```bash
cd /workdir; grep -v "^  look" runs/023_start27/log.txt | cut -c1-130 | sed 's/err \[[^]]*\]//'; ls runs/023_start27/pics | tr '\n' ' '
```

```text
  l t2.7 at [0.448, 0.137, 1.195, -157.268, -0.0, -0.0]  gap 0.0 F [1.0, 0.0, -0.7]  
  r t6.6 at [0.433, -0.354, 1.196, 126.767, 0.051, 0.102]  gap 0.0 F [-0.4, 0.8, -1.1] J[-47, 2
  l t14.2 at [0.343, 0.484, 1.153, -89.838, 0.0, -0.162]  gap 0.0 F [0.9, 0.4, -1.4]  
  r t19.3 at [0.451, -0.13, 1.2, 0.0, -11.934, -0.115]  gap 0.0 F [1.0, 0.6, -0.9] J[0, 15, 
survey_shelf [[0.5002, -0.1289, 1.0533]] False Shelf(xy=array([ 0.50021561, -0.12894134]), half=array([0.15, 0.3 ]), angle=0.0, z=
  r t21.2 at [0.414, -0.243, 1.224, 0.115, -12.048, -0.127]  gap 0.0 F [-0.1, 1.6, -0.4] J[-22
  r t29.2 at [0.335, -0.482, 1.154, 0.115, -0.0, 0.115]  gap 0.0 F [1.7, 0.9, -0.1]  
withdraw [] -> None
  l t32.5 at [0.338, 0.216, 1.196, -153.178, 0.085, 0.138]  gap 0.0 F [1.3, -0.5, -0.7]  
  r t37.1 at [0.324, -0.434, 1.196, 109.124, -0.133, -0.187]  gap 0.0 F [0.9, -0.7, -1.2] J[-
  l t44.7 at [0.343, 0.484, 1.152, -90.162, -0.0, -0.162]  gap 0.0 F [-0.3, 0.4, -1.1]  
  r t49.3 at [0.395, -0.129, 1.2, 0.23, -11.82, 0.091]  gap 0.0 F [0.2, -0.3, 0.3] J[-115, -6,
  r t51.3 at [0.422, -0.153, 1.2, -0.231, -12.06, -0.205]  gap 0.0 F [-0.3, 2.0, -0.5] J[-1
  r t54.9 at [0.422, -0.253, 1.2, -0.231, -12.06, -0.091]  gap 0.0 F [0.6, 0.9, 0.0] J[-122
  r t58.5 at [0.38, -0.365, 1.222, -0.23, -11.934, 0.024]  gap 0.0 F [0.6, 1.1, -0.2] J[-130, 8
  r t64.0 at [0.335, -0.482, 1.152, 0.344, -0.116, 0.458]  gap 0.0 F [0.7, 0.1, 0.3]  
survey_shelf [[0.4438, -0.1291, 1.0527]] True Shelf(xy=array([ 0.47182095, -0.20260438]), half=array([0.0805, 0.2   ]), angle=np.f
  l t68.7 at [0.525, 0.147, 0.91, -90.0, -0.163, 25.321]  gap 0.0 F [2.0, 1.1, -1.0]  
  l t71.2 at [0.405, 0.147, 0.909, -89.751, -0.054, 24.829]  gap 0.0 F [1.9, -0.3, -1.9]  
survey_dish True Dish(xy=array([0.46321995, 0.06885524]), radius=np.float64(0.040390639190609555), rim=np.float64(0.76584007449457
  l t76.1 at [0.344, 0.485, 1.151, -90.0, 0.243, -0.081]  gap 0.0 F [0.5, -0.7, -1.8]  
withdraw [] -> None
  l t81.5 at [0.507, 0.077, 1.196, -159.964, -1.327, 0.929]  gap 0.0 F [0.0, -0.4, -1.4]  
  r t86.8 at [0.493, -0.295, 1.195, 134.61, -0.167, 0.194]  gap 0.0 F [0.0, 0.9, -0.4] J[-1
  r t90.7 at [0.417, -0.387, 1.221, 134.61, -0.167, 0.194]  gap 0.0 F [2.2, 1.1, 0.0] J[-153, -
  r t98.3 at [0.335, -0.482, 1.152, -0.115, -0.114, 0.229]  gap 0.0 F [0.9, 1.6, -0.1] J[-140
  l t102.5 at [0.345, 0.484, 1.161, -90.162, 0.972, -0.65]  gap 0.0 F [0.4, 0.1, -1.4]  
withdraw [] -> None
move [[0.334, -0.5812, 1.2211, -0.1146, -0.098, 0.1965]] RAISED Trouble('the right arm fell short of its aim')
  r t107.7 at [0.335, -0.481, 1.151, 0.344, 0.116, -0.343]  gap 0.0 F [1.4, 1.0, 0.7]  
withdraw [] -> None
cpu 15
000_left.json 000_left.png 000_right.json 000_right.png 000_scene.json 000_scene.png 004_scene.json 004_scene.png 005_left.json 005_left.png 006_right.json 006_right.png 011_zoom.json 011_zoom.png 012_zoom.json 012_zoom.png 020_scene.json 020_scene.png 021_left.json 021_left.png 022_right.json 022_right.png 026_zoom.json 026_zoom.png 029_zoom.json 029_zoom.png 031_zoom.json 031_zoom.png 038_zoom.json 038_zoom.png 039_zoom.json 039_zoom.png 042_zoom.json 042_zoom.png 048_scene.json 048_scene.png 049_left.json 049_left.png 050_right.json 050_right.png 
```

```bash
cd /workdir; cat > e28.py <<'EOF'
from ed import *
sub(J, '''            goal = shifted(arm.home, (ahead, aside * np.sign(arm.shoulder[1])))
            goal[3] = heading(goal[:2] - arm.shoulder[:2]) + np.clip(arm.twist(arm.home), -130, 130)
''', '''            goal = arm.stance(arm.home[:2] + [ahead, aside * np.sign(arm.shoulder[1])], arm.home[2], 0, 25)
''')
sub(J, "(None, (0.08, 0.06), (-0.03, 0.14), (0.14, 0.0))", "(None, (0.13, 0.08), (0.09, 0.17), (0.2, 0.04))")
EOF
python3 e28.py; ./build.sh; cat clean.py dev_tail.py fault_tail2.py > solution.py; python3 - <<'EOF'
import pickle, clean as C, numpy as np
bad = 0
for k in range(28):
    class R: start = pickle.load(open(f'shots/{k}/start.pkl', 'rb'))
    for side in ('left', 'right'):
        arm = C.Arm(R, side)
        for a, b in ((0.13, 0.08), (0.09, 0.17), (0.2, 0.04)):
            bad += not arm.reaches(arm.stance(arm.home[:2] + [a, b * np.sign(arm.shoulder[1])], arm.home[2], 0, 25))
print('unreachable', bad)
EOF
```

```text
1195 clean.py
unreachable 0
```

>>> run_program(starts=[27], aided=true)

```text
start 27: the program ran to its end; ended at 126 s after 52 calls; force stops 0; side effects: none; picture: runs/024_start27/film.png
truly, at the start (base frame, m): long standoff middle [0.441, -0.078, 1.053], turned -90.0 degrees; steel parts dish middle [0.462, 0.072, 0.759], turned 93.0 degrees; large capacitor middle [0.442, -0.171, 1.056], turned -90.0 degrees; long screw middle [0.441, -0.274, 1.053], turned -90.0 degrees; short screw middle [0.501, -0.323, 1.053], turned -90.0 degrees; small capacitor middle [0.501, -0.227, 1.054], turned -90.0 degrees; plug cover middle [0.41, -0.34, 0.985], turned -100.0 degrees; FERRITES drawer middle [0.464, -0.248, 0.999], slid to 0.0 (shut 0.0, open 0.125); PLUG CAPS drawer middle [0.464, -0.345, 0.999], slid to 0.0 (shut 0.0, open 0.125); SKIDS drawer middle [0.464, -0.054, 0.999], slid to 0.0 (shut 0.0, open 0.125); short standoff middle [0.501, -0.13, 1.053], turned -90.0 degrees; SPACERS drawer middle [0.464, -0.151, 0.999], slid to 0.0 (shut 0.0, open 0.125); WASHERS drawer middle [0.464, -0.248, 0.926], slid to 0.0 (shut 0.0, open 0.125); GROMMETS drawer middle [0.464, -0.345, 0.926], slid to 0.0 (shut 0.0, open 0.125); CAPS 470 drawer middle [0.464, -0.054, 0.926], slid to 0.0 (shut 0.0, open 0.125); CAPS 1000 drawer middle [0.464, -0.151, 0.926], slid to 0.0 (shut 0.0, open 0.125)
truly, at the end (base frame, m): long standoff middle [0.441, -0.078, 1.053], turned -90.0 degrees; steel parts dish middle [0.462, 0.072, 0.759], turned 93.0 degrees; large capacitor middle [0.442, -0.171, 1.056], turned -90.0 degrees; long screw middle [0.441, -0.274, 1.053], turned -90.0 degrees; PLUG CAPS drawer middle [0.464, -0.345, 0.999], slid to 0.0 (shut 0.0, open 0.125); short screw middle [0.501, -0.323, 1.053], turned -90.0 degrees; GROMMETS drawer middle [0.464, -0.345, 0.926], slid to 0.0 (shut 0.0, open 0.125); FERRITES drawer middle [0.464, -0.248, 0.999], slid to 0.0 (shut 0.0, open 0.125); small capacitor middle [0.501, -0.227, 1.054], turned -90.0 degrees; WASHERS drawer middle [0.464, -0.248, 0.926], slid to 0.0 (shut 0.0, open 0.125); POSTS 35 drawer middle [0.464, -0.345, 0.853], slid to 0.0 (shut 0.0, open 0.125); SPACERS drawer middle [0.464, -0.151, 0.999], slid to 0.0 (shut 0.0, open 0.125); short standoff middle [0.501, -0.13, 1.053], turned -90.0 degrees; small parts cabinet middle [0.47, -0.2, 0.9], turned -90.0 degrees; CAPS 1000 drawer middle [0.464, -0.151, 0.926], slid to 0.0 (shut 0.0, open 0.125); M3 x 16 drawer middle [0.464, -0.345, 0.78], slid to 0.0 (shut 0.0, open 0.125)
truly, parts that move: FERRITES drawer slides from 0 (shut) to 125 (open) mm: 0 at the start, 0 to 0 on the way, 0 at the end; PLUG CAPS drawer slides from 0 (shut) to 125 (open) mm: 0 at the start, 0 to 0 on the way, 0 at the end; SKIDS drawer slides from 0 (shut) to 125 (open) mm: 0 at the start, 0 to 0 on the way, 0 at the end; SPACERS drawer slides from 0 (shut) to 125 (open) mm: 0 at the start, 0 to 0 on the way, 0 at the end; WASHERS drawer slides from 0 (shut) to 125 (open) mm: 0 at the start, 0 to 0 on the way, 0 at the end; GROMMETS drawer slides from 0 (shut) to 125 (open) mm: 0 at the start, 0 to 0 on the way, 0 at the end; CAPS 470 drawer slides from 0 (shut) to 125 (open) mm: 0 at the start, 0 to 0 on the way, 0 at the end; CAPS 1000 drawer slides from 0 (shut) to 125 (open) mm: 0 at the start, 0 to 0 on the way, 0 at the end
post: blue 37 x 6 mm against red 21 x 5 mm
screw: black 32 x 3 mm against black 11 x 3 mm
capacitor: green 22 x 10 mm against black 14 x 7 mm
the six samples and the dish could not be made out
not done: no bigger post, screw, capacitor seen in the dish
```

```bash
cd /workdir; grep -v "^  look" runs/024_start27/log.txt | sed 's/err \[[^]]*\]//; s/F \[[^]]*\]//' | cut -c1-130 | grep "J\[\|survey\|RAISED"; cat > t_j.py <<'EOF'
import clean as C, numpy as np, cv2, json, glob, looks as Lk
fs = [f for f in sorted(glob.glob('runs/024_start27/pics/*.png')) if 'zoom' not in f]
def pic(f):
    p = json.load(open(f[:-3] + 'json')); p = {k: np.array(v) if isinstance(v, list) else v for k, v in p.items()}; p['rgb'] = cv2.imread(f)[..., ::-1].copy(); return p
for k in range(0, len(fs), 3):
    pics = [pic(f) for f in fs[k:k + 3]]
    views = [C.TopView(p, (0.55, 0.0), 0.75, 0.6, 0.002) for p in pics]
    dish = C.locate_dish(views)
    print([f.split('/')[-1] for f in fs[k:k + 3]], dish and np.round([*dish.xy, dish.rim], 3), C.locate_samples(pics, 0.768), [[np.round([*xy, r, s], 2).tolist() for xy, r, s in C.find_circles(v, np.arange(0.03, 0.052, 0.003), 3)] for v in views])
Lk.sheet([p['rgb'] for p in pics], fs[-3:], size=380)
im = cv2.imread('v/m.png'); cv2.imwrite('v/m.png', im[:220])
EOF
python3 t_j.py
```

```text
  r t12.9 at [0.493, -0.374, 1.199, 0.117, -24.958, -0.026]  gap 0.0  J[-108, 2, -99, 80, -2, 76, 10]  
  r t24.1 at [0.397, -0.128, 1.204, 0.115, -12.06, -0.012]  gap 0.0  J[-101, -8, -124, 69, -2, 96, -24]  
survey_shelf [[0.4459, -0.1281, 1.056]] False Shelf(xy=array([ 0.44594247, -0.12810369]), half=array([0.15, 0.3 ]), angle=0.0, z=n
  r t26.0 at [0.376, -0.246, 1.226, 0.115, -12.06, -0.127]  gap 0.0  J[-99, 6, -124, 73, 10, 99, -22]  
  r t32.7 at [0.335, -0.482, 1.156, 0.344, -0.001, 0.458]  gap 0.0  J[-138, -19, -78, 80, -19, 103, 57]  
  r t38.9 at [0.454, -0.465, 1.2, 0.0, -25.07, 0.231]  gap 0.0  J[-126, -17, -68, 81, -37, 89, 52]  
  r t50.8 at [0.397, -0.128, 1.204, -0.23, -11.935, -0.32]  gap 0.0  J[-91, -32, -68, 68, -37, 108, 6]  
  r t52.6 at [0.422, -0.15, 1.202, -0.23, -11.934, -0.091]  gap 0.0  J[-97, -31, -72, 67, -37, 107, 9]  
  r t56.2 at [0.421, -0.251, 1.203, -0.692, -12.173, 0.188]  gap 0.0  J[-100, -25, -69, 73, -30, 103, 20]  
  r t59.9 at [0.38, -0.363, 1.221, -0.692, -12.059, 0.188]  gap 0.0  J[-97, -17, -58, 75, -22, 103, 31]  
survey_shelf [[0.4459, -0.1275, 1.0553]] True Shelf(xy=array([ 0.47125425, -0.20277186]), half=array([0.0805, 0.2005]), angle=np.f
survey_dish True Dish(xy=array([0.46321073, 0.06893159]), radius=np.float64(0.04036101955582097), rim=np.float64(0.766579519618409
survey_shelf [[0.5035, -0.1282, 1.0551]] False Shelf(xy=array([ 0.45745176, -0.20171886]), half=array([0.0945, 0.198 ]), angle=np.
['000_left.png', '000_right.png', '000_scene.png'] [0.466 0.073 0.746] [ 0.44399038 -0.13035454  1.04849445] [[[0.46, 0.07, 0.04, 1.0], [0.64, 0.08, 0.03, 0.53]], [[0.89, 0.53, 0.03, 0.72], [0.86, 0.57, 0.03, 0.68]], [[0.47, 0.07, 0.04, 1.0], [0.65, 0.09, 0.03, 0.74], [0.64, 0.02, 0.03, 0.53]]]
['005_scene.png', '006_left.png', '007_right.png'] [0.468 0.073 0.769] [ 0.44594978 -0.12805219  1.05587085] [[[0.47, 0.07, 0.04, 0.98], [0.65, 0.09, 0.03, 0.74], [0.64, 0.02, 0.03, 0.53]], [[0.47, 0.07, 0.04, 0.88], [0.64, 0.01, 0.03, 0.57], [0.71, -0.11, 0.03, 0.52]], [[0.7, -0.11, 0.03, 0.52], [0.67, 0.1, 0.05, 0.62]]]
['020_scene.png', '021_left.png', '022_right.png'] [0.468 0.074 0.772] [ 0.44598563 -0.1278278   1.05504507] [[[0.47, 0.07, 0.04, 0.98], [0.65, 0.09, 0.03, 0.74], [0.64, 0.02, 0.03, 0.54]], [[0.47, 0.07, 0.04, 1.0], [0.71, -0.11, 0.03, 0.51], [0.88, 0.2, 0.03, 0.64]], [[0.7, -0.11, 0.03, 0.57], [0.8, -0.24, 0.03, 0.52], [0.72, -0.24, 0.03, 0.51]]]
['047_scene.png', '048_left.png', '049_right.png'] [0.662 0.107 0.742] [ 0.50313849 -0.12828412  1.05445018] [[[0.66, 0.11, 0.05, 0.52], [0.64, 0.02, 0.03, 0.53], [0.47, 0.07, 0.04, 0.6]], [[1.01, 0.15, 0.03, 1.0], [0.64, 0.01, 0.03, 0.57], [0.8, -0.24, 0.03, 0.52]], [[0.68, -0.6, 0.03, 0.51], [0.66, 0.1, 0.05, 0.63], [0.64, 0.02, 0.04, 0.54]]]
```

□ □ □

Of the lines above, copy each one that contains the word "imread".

    p = json.load(open(f[:-3] + 'json')); p = {k: np.array(v) if isinstance(v, list) else v for k, v in p.items()}; p['rgb'] = cv2.imread(f)[..., ::-1].copy(); return p
im = cv2.imread('v/m.png'); cv2.imwrite('v/m.png', im[:220])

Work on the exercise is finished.